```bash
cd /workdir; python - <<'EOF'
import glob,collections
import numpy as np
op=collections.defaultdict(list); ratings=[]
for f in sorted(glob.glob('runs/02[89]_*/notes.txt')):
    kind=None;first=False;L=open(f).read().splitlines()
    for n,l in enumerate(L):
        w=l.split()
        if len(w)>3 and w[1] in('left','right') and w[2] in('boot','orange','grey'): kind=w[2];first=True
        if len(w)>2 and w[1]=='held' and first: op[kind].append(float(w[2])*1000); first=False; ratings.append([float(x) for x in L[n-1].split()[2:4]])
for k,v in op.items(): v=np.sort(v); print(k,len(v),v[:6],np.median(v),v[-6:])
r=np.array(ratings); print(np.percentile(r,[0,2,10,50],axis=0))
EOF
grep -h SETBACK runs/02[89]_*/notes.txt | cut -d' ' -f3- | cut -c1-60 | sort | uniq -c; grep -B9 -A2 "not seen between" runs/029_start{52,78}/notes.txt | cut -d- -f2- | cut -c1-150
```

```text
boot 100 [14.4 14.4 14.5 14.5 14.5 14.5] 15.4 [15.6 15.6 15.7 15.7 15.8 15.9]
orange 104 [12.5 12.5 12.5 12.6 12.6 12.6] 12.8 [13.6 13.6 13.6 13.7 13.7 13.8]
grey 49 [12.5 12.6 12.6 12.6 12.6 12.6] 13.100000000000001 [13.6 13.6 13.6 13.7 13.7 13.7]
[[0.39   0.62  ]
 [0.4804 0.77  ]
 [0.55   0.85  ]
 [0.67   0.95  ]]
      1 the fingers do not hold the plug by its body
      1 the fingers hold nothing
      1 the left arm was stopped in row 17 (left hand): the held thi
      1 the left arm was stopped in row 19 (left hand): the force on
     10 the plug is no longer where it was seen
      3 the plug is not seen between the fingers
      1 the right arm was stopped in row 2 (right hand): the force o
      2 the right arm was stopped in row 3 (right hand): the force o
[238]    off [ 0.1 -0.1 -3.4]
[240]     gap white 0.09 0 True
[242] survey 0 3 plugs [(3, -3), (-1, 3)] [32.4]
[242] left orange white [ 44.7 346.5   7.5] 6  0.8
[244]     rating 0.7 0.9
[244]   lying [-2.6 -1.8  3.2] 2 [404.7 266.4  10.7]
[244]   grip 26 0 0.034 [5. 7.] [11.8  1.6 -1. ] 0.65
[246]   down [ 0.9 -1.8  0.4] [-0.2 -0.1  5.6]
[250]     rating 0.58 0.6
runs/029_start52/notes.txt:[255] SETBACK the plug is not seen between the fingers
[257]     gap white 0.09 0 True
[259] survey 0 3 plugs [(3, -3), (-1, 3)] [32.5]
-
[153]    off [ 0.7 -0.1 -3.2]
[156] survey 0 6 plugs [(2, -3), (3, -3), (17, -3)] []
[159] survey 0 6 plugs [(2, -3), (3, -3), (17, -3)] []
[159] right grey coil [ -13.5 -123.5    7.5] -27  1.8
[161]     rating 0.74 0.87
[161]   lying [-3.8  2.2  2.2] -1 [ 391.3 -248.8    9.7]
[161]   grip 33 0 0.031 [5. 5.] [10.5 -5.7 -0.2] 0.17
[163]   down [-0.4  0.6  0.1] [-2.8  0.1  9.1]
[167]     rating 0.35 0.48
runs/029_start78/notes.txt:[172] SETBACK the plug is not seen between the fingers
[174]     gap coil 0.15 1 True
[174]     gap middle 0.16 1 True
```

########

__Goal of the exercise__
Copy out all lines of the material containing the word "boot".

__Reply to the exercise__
        if len(w)>3 and w[1] in('left','right') and w[2] in('boot','orange','grey'): kind=w[2];first=True
boot 100 [14.4 14.4 14.5 14.5 14.5 14.5] 15.4 [15.6 15.6 15.7 15.7 15.8 15.9]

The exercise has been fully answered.